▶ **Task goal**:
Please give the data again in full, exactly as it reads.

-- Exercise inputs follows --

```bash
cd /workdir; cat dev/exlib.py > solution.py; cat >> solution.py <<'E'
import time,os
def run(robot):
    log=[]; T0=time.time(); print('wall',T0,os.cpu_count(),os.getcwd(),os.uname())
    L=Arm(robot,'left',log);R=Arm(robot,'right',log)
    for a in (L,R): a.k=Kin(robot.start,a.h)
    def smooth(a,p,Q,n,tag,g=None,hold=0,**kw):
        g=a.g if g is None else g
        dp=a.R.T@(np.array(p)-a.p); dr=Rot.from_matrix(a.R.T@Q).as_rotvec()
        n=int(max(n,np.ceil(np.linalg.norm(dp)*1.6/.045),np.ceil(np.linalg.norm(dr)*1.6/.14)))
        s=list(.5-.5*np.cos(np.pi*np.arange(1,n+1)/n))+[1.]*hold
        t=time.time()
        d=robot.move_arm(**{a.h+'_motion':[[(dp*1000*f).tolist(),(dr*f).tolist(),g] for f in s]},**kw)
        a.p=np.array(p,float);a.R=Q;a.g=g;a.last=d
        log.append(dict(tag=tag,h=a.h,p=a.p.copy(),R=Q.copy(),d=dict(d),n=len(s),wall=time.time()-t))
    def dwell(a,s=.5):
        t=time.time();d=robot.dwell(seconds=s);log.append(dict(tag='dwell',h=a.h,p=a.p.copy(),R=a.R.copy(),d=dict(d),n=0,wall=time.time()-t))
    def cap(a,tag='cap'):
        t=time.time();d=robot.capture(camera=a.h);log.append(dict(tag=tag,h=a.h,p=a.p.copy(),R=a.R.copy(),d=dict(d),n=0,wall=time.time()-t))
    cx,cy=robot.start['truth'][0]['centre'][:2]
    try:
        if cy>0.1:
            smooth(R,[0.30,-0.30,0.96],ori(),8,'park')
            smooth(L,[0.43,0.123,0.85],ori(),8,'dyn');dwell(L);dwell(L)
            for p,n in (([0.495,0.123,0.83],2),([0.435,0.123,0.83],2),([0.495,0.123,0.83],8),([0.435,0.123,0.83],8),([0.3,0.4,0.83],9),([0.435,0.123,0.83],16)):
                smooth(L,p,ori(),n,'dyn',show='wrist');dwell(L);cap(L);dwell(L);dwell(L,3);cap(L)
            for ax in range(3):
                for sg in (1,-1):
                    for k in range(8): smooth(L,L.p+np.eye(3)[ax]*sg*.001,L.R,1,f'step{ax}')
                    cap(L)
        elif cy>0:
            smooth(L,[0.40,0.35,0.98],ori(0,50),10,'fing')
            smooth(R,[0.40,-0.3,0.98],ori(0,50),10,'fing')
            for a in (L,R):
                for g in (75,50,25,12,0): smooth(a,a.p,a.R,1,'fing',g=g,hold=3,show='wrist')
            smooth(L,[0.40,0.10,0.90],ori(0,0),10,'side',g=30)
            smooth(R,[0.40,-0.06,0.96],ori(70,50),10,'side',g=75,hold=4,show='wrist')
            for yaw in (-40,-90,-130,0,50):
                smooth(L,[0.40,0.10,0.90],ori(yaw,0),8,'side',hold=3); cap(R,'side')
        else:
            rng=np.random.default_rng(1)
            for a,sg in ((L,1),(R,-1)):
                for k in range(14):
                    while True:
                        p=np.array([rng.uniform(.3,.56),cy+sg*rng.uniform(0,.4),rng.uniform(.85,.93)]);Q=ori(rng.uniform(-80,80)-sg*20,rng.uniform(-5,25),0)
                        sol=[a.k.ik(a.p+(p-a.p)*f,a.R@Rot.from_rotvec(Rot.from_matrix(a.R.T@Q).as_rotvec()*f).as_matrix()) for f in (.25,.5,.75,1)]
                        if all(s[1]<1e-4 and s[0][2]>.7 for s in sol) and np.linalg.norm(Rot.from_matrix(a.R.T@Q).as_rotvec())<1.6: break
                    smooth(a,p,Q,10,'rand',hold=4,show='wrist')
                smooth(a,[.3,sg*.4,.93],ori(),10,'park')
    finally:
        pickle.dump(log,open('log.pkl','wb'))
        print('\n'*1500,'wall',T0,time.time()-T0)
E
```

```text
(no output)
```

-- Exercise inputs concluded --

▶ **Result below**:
```bash
cd /workdir; cat dev/exlib.py > solution.py; cat >> solution.py <<'E'
import time,os
def run(robot):
    log=[]; T0=time.time(); print('wall',T0,os.cpu_count(),os.getcwd(),os.uname())
    L=Arm(robot,'left',log);R=Arm(robot,'right',log)
    for a in (L,R): a.k=Kin(robot.start,a.h)
    def smooth(a,p,Q,n,tag,g=None,hold=0,**kw):
        g=a.g if g is None else g
        dp=a.R.T@(np.array(p)-a.p); dr=Rot.from_matrix(a.R.T@Q).as_rotvec()
        n=int(max(n,np.ceil(np.linalg.norm(dp)*1.6/.045),np.ceil(np.linalg.norm(dr)*1.6/.14)))
        s=list(.5-.5*np.cos(np.pi*np.arange(1,n+1)/n))+[1.]*hold
        t=time.time()
        d=robot.move_arm(**{a.h+'_motion':[[(dp*1000*f).tolist(),(dr*f).tolist(),g] for f in s]},**kw)
        a.p=np.array(p,float);a.R=Q;a.g=g;a.last=d
        log.append(dict(tag=tag,h=a.h,p=a.p.copy(),R=Q.copy(),d=dict(d),n=len(s),wall=time.time()-t))
    def dwell(a,s=.5):
        t=time.time();d=robot.dwell(seconds=s);log.append(dict(tag='dwell',h=a.h,p=a.p.copy(),R=a.R.copy(),d=dict(d),n=0,wall=time.time()-t))
    def cap(a,tag='cap'):
        t=time.time();d=robot.capture(camera=a.h);log.append(dict(tag=tag,h=a.h,p=a.p.copy(),R=a.R.copy(),d=dict(d),n=0,wall=time.time()-t))
    cx,cy=robot.start['truth'][0]['centre'][:2]
    try:
        if cy>0.1:
            smooth(R,[0.30,-0.30,0.96],ori(),8,'park')
            smooth(L,[0.43,0.123,0.85],ori(),8,'dyn');dwell(L);dwell(L)
            for p,n in (([0.495,0.123,0.83],2),([0.435,0.123,0.83],2),([0.495,0.123,0.83],8),([0.435,0.123,0.83],8),([0.3,0.4,0.83],9),([0.435,0.123,0.83],16)):
                smooth(L,p,ori(),n,'dyn',show='wrist');dwell(L);cap(L);dwell(L);dwell(L,3);cap(L)
            for ax in range(3):
                for sg in (1,-1):
                    for k in range(8): smooth(L,L.p+np.eye(3)[ax]*sg*.001,L.R,1,f'step{ax}')
                    cap(L)
        elif cy>0:
            smooth(L,[0.40,0.35,0.98],ori(0,50),10,'fing')
            smooth(R,[0.40,-0.3,0.98],ori(0,50),10,'fing')
            for a in (L,R):
                for g in (75,50,25,12,0): smooth(a,a.p,a.R,1,'fing',g=g,hold=3,show='wrist')
            smooth(L,[0.40,0.10,0.90],ori(0,0),10,'side',g=30)
            smooth(R,[0.40,-0.06,0.96],ori(70,50),10,'side',g=75,hold=4,show='wrist')
            for yaw in (-40,-90,-130,0,50):
                smooth(L,[0.40,0.10,0.90],ori(yaw,0),8,'side',hold=3); cap(R,'side')
        else:
            rng=np.random.default_rng(1)
            for a,sg in ((L,1),(R,-1)):
                for k in range(14):
                    while True:
                        p=np.array([rng.uniform(.3,.56),cy+sg*rng.uniform(0,.4),rng.uniform(.85,.93)]);Q=ori(rng.uniform(-80,80)-sg*20,rng.uniform(-5,25),0)
                        sol=[a.k.ik(a.p+(p-a.p)*f,a.R@Rot.from_rotvec(Rot.from_matrix(a.R.T@Q).as_rotvec()*f).as_matrix()) for f in (.25,.5,.75,1)]
                        if all(s[1]<1e-4 and s[0][2]>.7 for s in sol) and np.linalg.norm(Rot.from_matrix(a.R.T@Q).as_rotvec())<1.6: break
                    smooth(a,p,Q,10,'rand',hold=4,show='wrist')
                smooth(a,[.3,sg*.4,.93],ori(),10,'park')
    finally:
        pickle.dump(log,open('log.pkl','wb'))
        print('\n'*1500,'wall',T0,time.time()-T0)
E
```

```text
(no output)
```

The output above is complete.